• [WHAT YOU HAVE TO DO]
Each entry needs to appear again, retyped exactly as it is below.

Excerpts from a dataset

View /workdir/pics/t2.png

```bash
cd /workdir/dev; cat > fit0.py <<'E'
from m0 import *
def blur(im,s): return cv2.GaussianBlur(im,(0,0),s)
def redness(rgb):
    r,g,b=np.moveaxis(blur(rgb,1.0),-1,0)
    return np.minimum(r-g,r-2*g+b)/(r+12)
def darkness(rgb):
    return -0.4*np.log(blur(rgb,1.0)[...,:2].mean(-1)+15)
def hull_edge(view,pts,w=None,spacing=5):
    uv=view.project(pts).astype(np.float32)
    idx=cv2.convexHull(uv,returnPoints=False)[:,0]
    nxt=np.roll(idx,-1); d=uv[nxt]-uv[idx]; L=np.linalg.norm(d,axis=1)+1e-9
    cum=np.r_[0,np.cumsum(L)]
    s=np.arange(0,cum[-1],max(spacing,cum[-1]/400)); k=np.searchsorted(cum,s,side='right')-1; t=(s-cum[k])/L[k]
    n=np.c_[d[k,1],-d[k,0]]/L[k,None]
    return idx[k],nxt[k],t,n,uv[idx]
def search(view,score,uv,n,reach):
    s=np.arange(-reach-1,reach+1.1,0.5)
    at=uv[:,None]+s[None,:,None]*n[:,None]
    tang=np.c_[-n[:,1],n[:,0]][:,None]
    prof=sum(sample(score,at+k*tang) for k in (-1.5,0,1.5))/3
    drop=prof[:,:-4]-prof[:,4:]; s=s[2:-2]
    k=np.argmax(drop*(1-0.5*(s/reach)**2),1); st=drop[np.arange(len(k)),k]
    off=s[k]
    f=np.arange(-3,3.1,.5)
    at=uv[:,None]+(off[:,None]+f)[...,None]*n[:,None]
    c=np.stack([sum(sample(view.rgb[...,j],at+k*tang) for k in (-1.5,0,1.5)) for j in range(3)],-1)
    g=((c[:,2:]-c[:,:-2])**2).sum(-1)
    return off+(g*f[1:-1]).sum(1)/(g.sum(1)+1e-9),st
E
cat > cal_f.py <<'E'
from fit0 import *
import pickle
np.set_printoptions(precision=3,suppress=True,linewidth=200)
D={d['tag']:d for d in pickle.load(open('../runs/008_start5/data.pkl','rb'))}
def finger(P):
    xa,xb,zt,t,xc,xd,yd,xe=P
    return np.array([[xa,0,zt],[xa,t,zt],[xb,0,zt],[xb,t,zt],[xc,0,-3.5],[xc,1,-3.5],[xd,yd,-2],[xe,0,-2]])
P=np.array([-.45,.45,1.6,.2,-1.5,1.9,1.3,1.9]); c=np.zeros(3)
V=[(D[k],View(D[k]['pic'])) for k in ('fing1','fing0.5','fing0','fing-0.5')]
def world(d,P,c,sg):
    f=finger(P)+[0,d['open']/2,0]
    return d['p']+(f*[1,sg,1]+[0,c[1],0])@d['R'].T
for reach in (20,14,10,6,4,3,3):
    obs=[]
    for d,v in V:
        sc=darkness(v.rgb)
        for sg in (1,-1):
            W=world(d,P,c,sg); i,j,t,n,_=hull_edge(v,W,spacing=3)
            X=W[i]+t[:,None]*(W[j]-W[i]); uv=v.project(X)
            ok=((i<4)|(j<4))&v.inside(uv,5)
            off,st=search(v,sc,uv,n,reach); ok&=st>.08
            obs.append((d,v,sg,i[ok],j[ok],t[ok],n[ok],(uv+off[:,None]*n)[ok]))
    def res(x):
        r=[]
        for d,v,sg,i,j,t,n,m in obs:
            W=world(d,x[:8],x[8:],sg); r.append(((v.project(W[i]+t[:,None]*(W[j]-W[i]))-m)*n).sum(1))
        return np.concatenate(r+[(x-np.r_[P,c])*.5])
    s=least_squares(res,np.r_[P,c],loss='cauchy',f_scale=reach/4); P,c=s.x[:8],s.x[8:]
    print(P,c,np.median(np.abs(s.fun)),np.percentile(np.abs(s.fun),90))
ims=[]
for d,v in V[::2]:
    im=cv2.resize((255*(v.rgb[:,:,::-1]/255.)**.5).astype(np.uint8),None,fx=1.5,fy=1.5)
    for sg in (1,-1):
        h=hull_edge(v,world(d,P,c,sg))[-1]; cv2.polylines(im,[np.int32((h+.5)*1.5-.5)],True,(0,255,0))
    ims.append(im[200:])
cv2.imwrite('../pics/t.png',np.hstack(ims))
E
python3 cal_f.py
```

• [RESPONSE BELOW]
View /workdir/pics/t2.png

```bash
cd /workdir/dev; cat > fit0.py <<'E'
from m0 import *
def blur(im,s): return cv2.GaussianBlur(im,(0,0),s)
def redness(rgb):
    r,g,b=np.moveaxis(blur(rgb,1.0),-1,0)
    return np.minimum(r-g,r-2*g+b)/(r+12)
def darkness(rgb):
    return -0.4*np.log(blur(rgb,1.0)[...,:2].mean(-1)+15)
def hull_edge(view,pts,w=None,spacing=5):
    uv=view.project(pts).astype(np.float32)
    idx=cv2.convexHull(uv,returnPoints=False)[:,0]
    nxt=np.roll(idx,-1); d=uv[nxt]-uv[idx]; L=np.linalg.norm(d,axis=1)+1e-9
    cum=np.r_[0,np.cumsum(L)]
    s=np.arange(0,cum[-1],max(spacing,cum[-1]/400)); k=np.searchsorted(cum,s,side='right')-1; t=(s-cum[k])/L[k]
    n=np.c_[d[k,1],-d[k,0]]/L[k,None]
    return idx[k],nxt[k],t,n,uv[idx]
def search(view,score,uv,n,reach):
    s=np.arange(-reach-1,reach+1.1,0.5)
    at=uv[:,None]+s[None,:,None]*n[:,None]
    tang=np.c_[-n[:,1],n[:,0]][:,None]
    prof=sum(sample(score,at+k*tang) for k in (-1.5,0,1.5))/3
    drop=prof[:,:-4]-prof[:,4:]; s=s[2:-2]
    k=np.argmax(drop*(1-0.5*(s/reach)**2),1); st=drop[np.arange(len(k)),k]
    off=s[k]
    f=np.arange(-3,3.1,.5)
    at=uv[:,None]+(off[:,None]+f)[...,None]*n[:,None]
    c=np.stack([sum(sample(view.rgb[...,j],at+k*tang) for k in (-1.5,0,1.5)) for j in range(3)],-1)
    g=((c[:,2:]-c[:,:-2])**2).sum(-1)
    return off+(g*f[1:-1]).sum(1)/(g.sum(1)+1e-9),st
E
cat > cal_f.py <<'E'
from fit0 import *
import pickle
np.set_printoptions(precision=3,suppress=True,linewidth=200)
D={d['tag']:d for d in pickle.load(open('../runs/008_start5/data.pkl','rb'))}
def finger(P):
    xa,xb,zt,t,xc,xd,yd,xe=P
    return np.array([[xa,0,zt],[xa,t,zt],[xb,0,zt],[xb,t,zt],[xc,0,-3.5],[xc,1,-3.5],[xd,yd,-2],[xe,0,-2]])
P=np.array([-.45,.45,1.6,.2,-1.5,1.9,1.3,1.9]); c=np.zeros(3)
V=[(D[k],View(D[k]['pic'])) for k in ('fing1','fing0.5','fing0','fing-0.5')]
def world(d,P,c,sg):
    f=finger(P)+[0,d['open']/2,0]
    return d['p']+(f*[1,sg,1]+[0,c[1],0])@d['R'].T
for reach in (20,14,10,6,4,3,3):
    obs=[]
    for d,v in V:
        sc=darkness(v.rgb)
        for sg in (1,-1):
            W=world(d,P,c,sg); i,j,t,n,_=hull_edge(v,W,spacing=3)
            X=W[i]+t[:,None]*(W[j]-W[i]); uv=v.project(X)
            ok=((i<4)|(j<4))&v.inside(uv,5)
            off,st=search(v,sc,uv,n,reach); ok&=st>.08
            obs.append((d,v,sg,i[ok],j[ok],t[ok],n[ok],(uv+off[:,None]*n)[ok]))
    def res(x):
        r=[]
        for d,v,sg,i,j,t,n,m in obs:
            W=world(d,x[:8],x[8:],sg); r.append(((v.project(W[i]+t[:,None]*(W[j]-W[i]))-m)*n).sum(1))
        return np.concatenate(r+[(x-np.r_[P,c])*.5])
    s=least_squares(res,np.r_[P,c],loss='cauchy',f_scale=reach/4); P,c=s.x[:8],s.x[8:]
    print(P,c,np.median(np.abs(s.fun)),np.percentile(np.abs(s.fun),90))
ims=[]
for d,v in V[::2]:
    im=cv2.resize((255*(v.rgb[:,:,::-1]/255.)**.5).astype(np.uint8),None,fx=1.5,fy=1.5)
    for sg in (1,-1):
        h=hull_edge(v,world(d,P,c,sg))[-1]; cv2.polylines(im,[np.int32((h+.5)*1.5-.5)],True,(0,255,0))
    ims.append(im[200:])
cv2.imwrite('../pics/t.png',np.hstack(ims))
E
python3 cal_f.py
```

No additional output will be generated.